19 Forgotten Or Unfairly Dismissed Movies That Are Actually So Good It's Upsetting

·15 min read

There's nothing like watching a new movie that resonates with you on a deep and meaningful level — one so riveting that you can't get it out of your head for weeks.

Netflix

It's one of the most wonderful experiences, and one you wouldn't trade for anything in the world. But do you know what makes this viewing experience even better? When you come across an unknown movie many folks don't know about and it BLOWS YOUR MIND.

The Judge from "The Good Place"
NBC

These flicks are just as powerful as the blockbuster hits out there, and ones that deserve more shine and viewership than they get.

Queen Charlotte from "Bridgerton"
Netflix

So, here are some of the most underrated movies everyone should watch at least once, courtesy of r/MovieSuggestions.

Warning: Potential movie spoilers ahead! 🚨

Note: Some posts include topics of suicide, drug abuse, and gun violence. Please proceed with caution.

1.Pacific Rim (2013)

Charlie Day, JING Tian, Rinko Kikuchi in "Pacific Rim"
Legendary Pictures / Courtesy of Everett Collection

"I rewatched Pacific Rim recently due to not having seen it in a while, and it holds up pretty well. For a film with such a silly premise, it actually manages to use it in a pretty smart way because the movie doesn’t take itself seriously and knows how 'stupid' it is. On top of that, the movie manages to appeal to both fans of monster movies and non-fans. It's like people who enjoy movies like Godzilla can enjoy this movie for its action sequences, but people who want a little more than that can enjoy this film for its impressive CGI and likable characters. The movie also has a really great soundtrack which lives rent-free in my head, and the film also does a romance subplot super fucking well."

u/Owen_The_Owl910

Where you can watch it: HBO Max

2.Requiem for a Dream (2000)

Ellen Burstyn and Jared Leto in "Requiem for a Dream"
Aristan Entertainment / Courtesy of Everett Collection

"This movie messed me up so bad, but in a good way. I have seen many disturbing movies, but this movie is something else — it's so creative (and a lot of the credit goes to director Darren Aronofsky). Requiem for a Dream revolves around four characters who are victims of substance abuse — it creatively and frighteningly makes us walk in their shoes, and feel their pain.
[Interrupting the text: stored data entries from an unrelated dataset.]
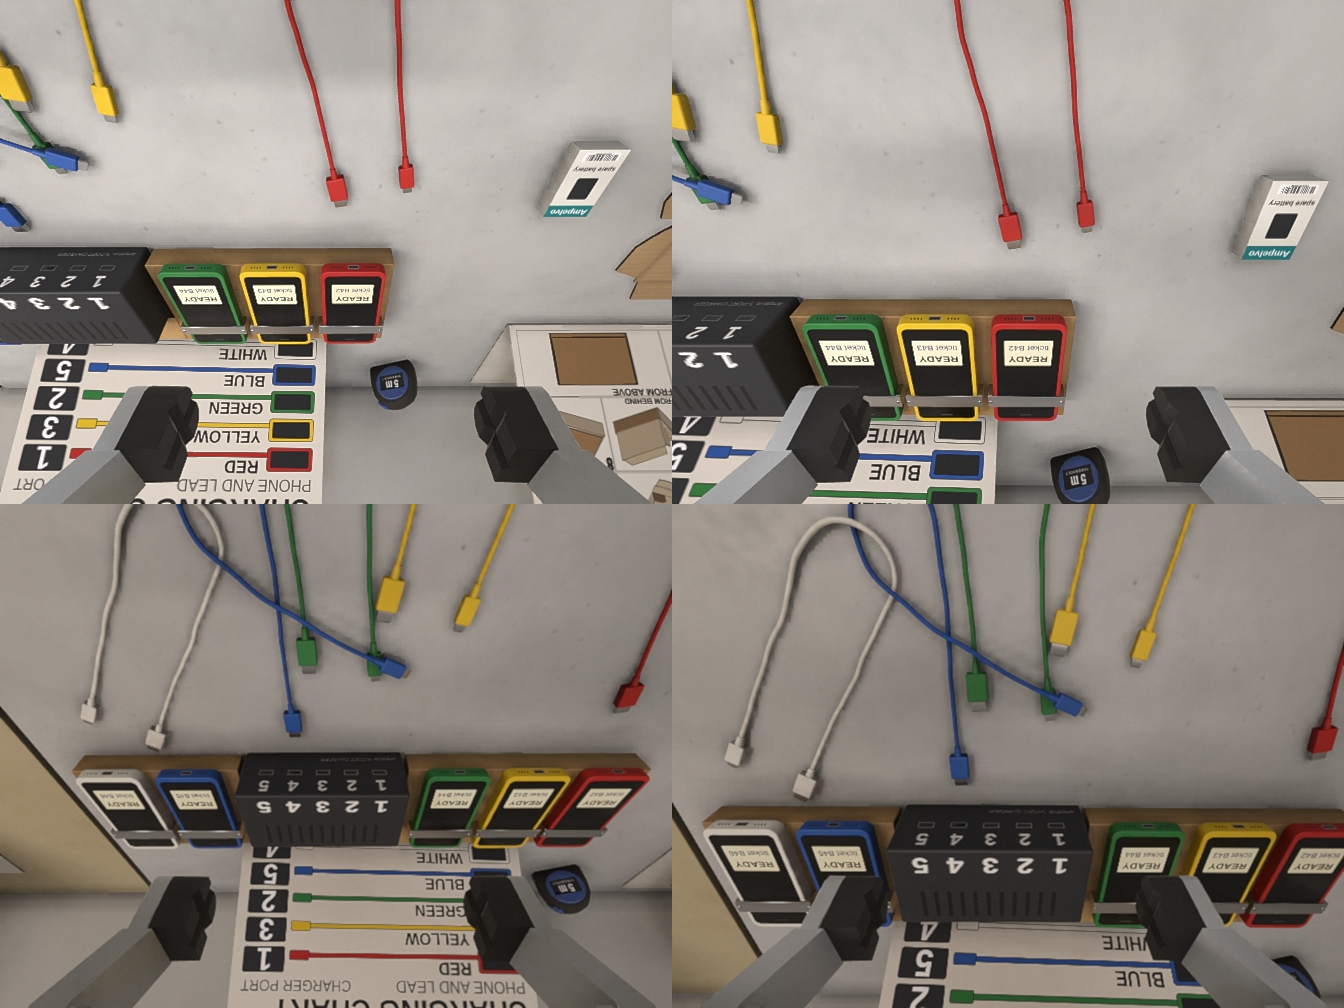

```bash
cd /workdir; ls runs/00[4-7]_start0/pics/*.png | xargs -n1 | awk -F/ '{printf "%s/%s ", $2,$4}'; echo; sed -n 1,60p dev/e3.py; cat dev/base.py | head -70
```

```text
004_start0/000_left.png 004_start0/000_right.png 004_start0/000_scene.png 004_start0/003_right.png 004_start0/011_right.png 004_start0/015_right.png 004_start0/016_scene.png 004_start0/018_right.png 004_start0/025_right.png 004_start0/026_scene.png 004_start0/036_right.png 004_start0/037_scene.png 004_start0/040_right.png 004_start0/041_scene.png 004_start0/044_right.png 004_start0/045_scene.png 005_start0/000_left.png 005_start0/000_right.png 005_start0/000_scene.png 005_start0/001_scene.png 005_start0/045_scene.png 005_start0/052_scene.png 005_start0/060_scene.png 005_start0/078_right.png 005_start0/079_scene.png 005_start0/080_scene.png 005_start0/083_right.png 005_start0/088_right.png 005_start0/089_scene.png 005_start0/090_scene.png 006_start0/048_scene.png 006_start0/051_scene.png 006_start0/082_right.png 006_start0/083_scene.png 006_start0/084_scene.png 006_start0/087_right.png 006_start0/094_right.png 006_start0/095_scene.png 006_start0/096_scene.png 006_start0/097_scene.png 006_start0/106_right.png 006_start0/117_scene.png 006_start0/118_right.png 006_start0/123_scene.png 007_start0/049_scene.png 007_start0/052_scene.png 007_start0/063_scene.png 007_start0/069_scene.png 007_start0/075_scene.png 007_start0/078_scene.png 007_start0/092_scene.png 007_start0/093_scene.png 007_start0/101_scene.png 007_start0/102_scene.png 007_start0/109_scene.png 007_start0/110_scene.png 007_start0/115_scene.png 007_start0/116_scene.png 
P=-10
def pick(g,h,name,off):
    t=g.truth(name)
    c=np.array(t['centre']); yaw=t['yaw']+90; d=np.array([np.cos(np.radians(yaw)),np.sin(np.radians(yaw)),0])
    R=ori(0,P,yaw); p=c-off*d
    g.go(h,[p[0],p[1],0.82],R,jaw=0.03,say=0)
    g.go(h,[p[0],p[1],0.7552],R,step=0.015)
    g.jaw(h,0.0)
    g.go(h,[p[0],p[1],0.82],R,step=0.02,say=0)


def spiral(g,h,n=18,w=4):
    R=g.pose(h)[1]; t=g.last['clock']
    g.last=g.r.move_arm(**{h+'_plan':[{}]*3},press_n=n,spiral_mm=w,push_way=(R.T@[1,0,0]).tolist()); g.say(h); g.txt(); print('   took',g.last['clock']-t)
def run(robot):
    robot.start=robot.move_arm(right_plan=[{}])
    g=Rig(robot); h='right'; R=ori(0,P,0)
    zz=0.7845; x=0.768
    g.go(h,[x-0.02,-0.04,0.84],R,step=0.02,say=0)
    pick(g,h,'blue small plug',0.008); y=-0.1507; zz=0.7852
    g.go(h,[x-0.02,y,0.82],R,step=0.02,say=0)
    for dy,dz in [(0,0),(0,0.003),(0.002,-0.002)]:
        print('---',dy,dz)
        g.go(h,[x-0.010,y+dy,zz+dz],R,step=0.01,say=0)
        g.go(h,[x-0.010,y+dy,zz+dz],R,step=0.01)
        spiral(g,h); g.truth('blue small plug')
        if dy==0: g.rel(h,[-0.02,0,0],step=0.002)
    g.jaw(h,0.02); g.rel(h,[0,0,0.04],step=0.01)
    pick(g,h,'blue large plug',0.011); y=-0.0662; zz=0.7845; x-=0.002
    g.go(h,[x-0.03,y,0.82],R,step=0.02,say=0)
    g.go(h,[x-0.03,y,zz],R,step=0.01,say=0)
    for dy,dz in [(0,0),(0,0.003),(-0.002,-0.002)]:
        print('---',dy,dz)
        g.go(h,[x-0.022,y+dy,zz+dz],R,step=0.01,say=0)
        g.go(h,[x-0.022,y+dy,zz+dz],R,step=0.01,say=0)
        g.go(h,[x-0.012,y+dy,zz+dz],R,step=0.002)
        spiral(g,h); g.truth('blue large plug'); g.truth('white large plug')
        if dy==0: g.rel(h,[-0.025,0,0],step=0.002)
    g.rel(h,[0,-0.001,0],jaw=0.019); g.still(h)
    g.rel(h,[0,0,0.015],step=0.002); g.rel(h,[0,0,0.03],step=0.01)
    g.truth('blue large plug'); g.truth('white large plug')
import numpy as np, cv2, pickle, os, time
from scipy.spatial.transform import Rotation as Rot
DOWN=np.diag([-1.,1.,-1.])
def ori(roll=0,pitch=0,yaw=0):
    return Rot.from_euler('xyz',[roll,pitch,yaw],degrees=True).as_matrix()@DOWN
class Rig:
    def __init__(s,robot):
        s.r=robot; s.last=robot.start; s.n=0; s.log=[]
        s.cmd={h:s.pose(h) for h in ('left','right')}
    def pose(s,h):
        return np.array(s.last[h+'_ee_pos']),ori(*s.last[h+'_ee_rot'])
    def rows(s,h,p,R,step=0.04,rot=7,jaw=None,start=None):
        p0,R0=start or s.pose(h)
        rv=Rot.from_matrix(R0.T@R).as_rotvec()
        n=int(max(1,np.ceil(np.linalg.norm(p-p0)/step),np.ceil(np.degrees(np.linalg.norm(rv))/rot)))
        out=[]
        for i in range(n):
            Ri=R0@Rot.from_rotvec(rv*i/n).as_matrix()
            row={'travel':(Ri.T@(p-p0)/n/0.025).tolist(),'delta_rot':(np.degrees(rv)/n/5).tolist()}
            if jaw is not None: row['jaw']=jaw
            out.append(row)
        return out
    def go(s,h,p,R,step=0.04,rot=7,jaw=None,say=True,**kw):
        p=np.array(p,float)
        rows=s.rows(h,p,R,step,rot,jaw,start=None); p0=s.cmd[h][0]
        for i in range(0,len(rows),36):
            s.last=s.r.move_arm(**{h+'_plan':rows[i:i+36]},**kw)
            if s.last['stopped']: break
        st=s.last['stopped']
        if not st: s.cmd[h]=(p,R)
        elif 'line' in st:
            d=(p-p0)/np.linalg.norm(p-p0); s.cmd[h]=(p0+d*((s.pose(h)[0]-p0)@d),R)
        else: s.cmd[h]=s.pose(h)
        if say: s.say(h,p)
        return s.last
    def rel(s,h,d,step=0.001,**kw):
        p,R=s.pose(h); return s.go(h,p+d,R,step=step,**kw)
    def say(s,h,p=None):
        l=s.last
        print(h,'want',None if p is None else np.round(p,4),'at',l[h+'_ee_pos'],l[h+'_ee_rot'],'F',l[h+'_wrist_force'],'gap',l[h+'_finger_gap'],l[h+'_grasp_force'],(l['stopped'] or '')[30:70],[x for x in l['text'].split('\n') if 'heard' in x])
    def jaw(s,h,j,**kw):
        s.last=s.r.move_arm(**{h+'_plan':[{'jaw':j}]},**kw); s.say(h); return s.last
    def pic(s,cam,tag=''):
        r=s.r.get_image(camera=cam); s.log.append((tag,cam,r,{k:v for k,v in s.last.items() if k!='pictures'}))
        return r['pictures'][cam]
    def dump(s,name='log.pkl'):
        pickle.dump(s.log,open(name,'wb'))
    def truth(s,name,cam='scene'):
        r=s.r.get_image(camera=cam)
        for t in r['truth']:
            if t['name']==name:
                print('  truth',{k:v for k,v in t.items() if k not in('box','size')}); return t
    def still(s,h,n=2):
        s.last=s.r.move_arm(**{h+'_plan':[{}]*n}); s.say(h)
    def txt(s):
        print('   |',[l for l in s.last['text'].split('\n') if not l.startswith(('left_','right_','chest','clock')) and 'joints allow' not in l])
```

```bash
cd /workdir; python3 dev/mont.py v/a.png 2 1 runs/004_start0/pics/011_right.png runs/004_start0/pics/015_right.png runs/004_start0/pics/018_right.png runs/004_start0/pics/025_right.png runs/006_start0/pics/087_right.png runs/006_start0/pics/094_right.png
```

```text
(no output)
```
If you want to see one of the best directions and storytelling, please watch Requiem for a Dream (fun fact: 'Requiem' means to compose music in honor of the dead)."

u/Mr_Fiction_work

Where you can watch it: Amazon Prime Video

3.Emily the Criminal (2022)

Aubrey Plaza in "Emily the Criminal"
Roadside Attractions / Courtesy of Everett Collection

"Emily the Criminal is a pretty decent flick, and I'm not sure why it hasn't had a bigger release. It stars Aubrey Plaza in a role that's totally different from her usual sarcastic comedic roles, like April Ludgate in Parks and Recreation. She is an underachiever in debt who gets hooked up with a small criminal enterprise to make cash. This film reminded me of Breaking Bad, so if you like that kind of story, you'll like this. Overall, it's well-paced and involving — check it out."

u/Throwaway_Codex

Where you can watch it: In movie theaters

4.Small Apartments (2012)

Rebel Wilson in "Small Apartments"
Sony Pictures

"Small Apartments is probably one of my favorite films to watch for comfort and familiarity. It's a wonderfully unique look at the different lives of strangers who share a beaten-down apartment complex in the US. Visually, it's bright and attractive, but not to the point where you feel like your eyes are being bombarded with color. The soundtrack is small, but what's played and what's created for the movie will stick in your head. The writing is stunning for the time it took to create, and the cast includes big names like Rebel Wilson, James Marsden, Matt Lucas, Juno Temple, Rosie Perez, and Billy Crystal, which is why I thought it was weird I hadn't heard of it before seeing it a few years ago. It's definitely part of my collection of weird little films that are just delightful to watch. While it's not a love story, the vibes are perfect for watching it with someone you're close to."

u/Fresh_Linen_

Where you can watch it: Amazon Prime Video

5.The Gray Man (2022)

Ana de Armas in "The Gray Man"
Netflix / Courtesy of Everett Collection

"I'll watch anything Ryan Gosling's in, so my opinion might be a little biased. However, I'm not typically into action movies, but The Gray Man completely blew me away. From start to finish, there was nothing but badass scenes. There wasn't any boring filler scenes, no convoluted romance side-story for the main character — just straight ass-kicking. That's not to say there isn't a great plot, but it's not like a Jason Bourne or Mission Impossible plot that kind of drags along for three hours. It's directed and produced by the Russo brothers, has great fight choreography, which Gosling said he spent seven months training for. And beyond Gosling, it has a pretty star-studded cast, including Ana de Armas, Billy Bob Thornton, and Chris Evans. Ana de Armas has some amazing scenes in it, and honestly made me want to see more of her films.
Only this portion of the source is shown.